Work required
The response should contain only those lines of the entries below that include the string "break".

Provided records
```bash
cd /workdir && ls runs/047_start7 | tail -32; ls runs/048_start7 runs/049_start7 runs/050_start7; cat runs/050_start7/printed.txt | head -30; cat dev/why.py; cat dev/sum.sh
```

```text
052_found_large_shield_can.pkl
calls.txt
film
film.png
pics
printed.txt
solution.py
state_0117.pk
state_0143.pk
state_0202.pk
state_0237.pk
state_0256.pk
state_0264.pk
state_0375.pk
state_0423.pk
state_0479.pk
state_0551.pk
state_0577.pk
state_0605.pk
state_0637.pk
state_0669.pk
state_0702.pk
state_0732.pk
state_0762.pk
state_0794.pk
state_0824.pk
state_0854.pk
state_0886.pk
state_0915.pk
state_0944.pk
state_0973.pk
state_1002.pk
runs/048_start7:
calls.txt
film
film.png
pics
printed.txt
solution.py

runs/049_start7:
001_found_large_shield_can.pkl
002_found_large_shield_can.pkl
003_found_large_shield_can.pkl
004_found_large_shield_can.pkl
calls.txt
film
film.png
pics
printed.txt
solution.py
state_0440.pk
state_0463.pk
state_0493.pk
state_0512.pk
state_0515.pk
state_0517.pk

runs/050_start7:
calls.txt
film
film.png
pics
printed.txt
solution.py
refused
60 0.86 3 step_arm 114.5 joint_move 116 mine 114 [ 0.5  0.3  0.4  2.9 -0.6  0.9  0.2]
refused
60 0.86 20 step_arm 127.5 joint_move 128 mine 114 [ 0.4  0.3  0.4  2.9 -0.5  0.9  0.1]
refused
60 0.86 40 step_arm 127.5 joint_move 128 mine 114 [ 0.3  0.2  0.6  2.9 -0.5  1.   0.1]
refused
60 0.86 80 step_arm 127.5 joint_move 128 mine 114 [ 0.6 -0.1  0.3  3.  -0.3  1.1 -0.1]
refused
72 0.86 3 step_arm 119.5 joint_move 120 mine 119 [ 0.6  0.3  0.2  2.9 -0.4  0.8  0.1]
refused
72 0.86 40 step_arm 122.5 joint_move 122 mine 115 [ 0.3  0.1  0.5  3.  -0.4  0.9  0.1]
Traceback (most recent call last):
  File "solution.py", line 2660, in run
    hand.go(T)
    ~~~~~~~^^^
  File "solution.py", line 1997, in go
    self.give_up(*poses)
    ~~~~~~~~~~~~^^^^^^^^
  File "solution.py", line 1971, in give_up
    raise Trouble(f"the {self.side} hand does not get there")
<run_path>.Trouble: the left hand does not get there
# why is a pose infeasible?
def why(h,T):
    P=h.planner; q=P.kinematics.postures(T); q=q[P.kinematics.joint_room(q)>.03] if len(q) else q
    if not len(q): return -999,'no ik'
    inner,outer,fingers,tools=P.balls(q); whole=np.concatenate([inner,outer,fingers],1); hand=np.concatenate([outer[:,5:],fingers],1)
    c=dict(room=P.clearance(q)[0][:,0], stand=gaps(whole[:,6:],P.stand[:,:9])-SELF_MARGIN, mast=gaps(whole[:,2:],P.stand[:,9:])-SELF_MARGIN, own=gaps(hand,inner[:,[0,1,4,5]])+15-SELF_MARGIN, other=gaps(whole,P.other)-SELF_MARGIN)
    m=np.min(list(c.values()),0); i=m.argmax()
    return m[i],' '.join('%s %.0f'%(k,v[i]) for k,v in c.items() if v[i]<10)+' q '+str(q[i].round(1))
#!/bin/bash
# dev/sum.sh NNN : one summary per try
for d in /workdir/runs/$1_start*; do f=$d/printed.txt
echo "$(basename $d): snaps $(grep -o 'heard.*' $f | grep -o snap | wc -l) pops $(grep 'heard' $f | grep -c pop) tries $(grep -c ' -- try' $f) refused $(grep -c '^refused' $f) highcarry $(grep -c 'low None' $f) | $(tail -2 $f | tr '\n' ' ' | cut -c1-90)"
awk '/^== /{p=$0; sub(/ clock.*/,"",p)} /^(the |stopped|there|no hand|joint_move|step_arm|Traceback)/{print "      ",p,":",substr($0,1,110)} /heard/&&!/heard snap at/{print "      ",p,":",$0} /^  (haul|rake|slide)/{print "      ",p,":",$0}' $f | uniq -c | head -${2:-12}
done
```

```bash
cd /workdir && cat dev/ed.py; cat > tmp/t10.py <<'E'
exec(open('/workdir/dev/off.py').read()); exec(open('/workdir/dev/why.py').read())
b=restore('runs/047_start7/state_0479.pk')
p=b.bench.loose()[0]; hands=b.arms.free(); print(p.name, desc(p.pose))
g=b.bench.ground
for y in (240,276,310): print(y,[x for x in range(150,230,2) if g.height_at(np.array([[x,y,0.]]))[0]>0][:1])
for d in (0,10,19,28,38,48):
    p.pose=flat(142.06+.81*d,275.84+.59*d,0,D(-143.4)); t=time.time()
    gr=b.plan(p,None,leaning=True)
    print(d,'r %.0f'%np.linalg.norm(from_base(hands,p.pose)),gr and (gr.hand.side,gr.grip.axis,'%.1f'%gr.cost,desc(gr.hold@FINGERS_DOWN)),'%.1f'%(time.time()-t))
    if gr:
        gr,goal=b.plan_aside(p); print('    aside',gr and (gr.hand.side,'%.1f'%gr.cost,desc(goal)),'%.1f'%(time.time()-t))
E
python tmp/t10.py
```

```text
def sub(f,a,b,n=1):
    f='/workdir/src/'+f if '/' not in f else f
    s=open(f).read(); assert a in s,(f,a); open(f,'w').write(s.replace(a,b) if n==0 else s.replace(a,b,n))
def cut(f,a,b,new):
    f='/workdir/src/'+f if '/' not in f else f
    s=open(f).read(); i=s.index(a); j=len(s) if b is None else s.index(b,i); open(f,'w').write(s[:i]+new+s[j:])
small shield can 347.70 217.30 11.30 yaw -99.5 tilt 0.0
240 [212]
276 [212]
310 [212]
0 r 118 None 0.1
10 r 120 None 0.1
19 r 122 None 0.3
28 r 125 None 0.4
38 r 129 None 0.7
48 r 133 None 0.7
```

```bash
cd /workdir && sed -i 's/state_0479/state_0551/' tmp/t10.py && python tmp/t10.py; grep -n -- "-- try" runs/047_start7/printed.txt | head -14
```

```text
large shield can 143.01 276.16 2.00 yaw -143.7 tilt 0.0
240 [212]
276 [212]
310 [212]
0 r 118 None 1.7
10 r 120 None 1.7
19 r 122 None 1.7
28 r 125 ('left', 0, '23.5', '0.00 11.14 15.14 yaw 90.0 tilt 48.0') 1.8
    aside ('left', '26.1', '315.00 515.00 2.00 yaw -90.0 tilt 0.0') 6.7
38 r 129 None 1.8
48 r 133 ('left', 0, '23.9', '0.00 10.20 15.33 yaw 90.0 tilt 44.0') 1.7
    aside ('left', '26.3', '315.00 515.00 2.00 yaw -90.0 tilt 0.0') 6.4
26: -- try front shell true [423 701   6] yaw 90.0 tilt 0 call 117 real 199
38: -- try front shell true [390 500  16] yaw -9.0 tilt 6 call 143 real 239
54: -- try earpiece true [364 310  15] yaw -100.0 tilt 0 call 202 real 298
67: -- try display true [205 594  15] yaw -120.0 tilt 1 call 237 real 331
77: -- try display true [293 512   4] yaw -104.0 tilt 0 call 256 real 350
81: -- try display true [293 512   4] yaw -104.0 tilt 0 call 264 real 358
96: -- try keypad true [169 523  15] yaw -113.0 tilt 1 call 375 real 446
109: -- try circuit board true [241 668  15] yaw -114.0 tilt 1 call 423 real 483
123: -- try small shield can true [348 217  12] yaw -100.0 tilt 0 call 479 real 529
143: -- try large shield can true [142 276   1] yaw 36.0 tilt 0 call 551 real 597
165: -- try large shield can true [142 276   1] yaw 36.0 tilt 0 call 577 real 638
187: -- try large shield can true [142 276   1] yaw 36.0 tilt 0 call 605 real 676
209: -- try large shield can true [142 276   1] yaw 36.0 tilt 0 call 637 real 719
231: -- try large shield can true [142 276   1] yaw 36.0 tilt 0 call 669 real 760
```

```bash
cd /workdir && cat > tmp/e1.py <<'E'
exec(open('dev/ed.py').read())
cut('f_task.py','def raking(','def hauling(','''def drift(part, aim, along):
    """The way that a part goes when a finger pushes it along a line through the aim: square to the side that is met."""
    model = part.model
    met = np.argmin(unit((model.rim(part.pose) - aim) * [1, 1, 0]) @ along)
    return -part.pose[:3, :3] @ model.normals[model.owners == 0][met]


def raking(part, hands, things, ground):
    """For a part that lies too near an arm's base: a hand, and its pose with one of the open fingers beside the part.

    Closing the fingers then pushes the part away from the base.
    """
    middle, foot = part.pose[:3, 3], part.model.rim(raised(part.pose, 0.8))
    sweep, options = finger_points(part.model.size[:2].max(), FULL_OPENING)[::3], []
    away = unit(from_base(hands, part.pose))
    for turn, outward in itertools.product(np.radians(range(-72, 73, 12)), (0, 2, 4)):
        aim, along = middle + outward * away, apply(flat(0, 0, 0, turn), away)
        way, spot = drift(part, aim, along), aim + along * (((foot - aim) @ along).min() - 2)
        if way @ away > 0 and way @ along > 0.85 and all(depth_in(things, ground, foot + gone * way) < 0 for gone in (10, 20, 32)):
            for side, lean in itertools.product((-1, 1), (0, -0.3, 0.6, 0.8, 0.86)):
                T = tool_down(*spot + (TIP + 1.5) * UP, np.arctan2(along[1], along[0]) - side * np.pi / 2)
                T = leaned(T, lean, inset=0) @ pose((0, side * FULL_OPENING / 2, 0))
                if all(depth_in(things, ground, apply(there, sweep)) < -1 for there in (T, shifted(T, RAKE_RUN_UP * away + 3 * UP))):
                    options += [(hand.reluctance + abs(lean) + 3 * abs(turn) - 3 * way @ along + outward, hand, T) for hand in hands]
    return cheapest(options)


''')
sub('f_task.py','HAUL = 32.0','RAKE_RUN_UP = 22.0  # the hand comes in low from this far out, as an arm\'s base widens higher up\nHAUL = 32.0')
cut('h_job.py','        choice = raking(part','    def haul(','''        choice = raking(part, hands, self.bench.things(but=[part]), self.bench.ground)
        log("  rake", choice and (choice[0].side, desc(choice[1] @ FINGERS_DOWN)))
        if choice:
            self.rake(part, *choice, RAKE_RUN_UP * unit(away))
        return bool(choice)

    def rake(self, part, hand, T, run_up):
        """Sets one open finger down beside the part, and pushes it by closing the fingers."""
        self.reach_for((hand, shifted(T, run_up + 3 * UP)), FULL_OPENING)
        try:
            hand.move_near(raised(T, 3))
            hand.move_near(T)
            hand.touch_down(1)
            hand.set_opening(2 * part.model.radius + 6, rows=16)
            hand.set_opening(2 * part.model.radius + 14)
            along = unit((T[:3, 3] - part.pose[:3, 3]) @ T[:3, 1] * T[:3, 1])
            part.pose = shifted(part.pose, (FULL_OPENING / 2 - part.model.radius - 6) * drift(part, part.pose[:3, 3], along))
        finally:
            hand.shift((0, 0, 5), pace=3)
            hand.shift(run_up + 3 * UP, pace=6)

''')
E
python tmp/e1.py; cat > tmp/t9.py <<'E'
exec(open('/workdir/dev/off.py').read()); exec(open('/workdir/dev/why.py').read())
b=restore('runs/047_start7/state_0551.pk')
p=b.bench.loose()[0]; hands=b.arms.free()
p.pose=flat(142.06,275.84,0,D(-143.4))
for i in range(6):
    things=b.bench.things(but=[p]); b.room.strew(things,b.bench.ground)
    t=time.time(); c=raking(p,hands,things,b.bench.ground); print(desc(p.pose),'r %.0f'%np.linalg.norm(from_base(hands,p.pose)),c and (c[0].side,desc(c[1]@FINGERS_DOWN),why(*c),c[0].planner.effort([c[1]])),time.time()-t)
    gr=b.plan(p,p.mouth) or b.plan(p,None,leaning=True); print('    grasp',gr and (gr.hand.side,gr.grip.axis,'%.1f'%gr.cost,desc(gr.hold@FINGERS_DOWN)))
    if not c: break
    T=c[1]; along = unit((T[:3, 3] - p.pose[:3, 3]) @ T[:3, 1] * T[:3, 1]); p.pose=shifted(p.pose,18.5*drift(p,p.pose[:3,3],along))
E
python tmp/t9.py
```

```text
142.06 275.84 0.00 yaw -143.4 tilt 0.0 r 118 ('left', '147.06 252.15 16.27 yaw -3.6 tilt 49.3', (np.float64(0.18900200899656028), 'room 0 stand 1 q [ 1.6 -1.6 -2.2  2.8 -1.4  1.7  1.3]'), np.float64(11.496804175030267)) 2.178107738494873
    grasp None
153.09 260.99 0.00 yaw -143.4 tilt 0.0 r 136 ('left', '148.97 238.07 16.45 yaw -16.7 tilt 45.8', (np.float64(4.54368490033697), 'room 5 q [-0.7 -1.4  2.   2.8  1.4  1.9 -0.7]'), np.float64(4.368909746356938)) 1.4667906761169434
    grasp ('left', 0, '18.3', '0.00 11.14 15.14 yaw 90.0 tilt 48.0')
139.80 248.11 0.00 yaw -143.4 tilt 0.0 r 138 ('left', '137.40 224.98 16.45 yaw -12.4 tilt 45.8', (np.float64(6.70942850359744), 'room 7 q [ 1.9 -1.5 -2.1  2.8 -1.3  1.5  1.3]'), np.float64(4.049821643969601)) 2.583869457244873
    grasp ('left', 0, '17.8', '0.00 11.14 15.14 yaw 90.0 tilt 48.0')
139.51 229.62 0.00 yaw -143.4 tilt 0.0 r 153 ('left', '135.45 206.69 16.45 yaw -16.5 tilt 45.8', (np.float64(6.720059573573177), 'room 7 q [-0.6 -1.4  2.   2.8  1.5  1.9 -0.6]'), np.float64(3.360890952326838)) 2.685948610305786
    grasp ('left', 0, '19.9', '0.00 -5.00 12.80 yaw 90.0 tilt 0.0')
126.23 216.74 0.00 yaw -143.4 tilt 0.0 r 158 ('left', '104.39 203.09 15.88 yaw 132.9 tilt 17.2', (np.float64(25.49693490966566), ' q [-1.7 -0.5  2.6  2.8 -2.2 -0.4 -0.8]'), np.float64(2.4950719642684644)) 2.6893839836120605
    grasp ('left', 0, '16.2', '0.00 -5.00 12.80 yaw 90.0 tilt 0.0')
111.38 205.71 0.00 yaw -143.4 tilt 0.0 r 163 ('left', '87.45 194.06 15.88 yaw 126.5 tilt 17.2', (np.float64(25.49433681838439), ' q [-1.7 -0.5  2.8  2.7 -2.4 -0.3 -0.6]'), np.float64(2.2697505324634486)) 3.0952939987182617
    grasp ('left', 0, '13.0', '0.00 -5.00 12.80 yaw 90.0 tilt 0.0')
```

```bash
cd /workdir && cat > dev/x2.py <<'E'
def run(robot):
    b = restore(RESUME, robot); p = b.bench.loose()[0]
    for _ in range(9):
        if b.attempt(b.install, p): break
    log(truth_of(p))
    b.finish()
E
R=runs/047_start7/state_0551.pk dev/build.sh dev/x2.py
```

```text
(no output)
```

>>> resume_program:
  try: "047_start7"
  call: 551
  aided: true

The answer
    if not c: break
        if b.attempt(b.install, p): break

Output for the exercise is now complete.